Updated: Oct 10, 2023




By Special Guest Writer Cassie Sexton Account Executive, Mindbase Police Dispatcher (Ret.)




Reader Caution: this article is a story about struggle with suicide. If you have been personally touched by suicide, have yet to heal, or know you are easily triggered, please stay attuned to how you are impacted and seek professional support as needed. Call the National Suicide Prevention Lifeline at 1-800-273-8255 or text "BLUE" to the Crisis Text Line at 741741.



 


I will never forget the day my watch commander had me sit down. He said, “Cassie, you have to be careful smiling so much; people think it’s sarcastic.”


“Uhh, wait, what?!”

Cassie Sexton (far right)

I was 19-years-old when I started my career in law enforcement, fresh out of a career in dancing, performing, and teaching kids. So if there was one thing I knew how to do, and do it well, it was how to keep a SMILE. I was going to school to be a teacher, but even then at 19, I knew I was already burned out… obviously, teaching was not for me. I had two close friends from high school and college who were already working in law enforcement. I asked them questions daily wanting to know details about their jobs.


“Would you just apply already?!”, was their response accompanied with a big roll of the eyes.


What? Me? I knew nothing about law enforcement. Fine, I will apply!
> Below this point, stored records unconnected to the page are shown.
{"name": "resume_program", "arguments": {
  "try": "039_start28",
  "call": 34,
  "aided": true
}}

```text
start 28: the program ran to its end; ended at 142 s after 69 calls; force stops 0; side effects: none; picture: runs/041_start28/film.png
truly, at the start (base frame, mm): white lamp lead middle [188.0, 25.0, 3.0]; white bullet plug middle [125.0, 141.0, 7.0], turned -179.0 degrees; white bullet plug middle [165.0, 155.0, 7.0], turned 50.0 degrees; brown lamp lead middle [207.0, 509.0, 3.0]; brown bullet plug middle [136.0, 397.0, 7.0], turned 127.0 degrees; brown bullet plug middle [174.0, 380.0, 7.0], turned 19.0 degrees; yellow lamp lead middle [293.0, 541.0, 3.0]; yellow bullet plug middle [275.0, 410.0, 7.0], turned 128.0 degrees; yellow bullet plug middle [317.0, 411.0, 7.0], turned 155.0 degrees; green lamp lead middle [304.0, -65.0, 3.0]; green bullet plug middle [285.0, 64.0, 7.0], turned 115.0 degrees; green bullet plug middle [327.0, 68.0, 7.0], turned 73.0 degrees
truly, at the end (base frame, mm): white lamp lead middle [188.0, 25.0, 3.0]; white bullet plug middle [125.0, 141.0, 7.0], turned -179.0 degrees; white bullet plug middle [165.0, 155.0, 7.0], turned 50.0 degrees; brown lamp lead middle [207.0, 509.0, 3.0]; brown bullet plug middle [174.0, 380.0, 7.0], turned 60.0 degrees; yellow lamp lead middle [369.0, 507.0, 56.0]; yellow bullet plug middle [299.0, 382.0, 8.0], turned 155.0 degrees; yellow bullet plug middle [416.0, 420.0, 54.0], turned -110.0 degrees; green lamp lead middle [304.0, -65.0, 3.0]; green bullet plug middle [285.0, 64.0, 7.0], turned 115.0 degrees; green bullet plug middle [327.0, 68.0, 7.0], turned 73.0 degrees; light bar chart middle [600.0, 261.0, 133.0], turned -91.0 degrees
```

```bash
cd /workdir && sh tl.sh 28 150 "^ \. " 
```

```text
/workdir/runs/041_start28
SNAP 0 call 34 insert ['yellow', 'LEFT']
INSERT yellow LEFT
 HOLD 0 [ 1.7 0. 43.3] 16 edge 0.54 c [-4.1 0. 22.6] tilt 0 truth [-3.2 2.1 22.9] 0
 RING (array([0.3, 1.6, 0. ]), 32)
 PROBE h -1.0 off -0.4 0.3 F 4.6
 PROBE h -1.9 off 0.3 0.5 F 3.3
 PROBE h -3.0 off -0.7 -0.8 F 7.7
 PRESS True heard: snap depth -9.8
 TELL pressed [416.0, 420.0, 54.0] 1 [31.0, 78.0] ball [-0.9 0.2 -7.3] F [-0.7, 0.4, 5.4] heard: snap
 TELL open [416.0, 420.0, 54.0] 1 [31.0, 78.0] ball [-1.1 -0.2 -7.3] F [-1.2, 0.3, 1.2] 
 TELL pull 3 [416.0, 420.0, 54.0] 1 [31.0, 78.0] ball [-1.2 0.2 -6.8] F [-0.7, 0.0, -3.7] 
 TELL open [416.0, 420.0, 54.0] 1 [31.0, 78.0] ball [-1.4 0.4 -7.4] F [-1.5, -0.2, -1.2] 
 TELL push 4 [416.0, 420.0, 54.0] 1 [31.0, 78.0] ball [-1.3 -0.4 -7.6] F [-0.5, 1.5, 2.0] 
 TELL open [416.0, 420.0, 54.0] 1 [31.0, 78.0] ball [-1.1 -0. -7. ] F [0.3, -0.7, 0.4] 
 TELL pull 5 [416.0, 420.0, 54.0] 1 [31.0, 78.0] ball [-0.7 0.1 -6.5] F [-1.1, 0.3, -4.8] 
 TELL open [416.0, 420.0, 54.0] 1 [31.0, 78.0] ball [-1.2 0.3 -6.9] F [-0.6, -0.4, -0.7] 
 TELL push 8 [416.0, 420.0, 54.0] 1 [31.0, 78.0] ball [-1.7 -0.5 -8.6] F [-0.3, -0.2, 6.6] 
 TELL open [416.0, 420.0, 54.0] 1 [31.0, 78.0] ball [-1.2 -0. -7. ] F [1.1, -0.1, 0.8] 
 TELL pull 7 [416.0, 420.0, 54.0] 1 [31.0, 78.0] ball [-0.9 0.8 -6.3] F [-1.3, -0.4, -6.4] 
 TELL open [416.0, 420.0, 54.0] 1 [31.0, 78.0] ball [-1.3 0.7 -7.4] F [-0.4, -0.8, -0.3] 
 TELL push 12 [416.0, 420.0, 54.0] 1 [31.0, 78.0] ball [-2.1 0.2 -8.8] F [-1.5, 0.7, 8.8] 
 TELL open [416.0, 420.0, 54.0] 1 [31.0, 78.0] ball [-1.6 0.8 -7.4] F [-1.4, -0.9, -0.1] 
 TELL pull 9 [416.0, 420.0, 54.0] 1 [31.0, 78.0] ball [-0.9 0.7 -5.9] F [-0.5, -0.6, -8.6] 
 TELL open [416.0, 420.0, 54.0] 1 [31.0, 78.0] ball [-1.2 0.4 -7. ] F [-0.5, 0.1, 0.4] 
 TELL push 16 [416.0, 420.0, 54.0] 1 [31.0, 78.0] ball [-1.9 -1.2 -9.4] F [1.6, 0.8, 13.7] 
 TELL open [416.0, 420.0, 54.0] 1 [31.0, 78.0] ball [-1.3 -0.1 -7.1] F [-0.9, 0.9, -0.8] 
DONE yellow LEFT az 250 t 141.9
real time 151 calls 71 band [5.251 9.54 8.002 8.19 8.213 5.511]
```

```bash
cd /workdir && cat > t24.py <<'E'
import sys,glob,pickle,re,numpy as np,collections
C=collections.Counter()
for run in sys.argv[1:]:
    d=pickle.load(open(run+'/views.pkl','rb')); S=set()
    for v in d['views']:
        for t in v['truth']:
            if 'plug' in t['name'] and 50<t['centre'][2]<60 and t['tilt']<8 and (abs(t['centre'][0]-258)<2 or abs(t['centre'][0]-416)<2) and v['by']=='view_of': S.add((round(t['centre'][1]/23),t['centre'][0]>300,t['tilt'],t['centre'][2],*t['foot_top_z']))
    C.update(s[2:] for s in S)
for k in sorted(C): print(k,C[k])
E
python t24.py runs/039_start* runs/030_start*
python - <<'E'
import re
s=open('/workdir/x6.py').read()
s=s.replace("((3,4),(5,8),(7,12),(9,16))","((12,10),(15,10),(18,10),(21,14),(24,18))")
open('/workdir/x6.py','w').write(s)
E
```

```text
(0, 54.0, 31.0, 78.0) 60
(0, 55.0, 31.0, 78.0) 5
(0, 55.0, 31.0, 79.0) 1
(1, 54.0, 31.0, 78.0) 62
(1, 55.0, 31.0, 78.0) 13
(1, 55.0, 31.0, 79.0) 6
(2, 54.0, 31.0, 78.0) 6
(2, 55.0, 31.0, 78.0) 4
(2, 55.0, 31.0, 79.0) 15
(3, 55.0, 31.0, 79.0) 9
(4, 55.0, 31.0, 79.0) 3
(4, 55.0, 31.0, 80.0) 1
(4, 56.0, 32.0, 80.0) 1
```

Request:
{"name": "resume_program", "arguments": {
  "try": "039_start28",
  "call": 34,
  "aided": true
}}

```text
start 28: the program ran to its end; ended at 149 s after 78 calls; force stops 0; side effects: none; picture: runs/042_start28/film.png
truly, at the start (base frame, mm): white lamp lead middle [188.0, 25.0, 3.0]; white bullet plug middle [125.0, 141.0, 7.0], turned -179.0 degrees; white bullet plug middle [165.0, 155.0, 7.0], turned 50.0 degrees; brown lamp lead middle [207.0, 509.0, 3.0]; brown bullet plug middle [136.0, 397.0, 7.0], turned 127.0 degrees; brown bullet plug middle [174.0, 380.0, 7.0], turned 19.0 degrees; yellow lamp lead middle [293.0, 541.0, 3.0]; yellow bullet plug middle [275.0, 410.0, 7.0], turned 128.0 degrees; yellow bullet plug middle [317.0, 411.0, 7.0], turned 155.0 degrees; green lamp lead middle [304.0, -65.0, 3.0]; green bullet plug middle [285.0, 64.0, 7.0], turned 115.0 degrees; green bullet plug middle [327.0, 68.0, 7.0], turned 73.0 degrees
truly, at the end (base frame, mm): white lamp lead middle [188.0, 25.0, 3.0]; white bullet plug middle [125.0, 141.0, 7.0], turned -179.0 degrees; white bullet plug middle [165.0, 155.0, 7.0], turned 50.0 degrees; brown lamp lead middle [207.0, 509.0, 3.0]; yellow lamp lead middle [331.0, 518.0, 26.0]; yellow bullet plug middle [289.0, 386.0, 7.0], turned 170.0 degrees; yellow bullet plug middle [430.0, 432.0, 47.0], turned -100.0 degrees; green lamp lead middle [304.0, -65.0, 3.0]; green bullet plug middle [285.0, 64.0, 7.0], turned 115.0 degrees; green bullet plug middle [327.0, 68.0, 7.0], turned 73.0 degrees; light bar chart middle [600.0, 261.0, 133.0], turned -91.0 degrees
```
A small, beach city in Southern California picked me up to work parking enforcement… the most hated people in law enforcement besides animal control services. I didn’t care though because I was on the beach every day and it was sunny and 75. That’s one of the perks of living in Southern California. I stayed in school and took a course at a local college to receive state certification as public-safety dispatcher. I thought it would help me be more well-rounded.


My captain caught me in the hall and asked, “Hey, what do you think about working in the jail?”


The jail? If I wanted to be a cop one day, then that would be a good start. And so, the following month my uniform changed to dark blue, I got some shiny handcuffs, and I was registered to attend the next jail academy at the local sheriff’s department. I met life-long friends, had the best time learning, and really tested my limits during that jail academy. I went from dance teacher to grappling on the ground.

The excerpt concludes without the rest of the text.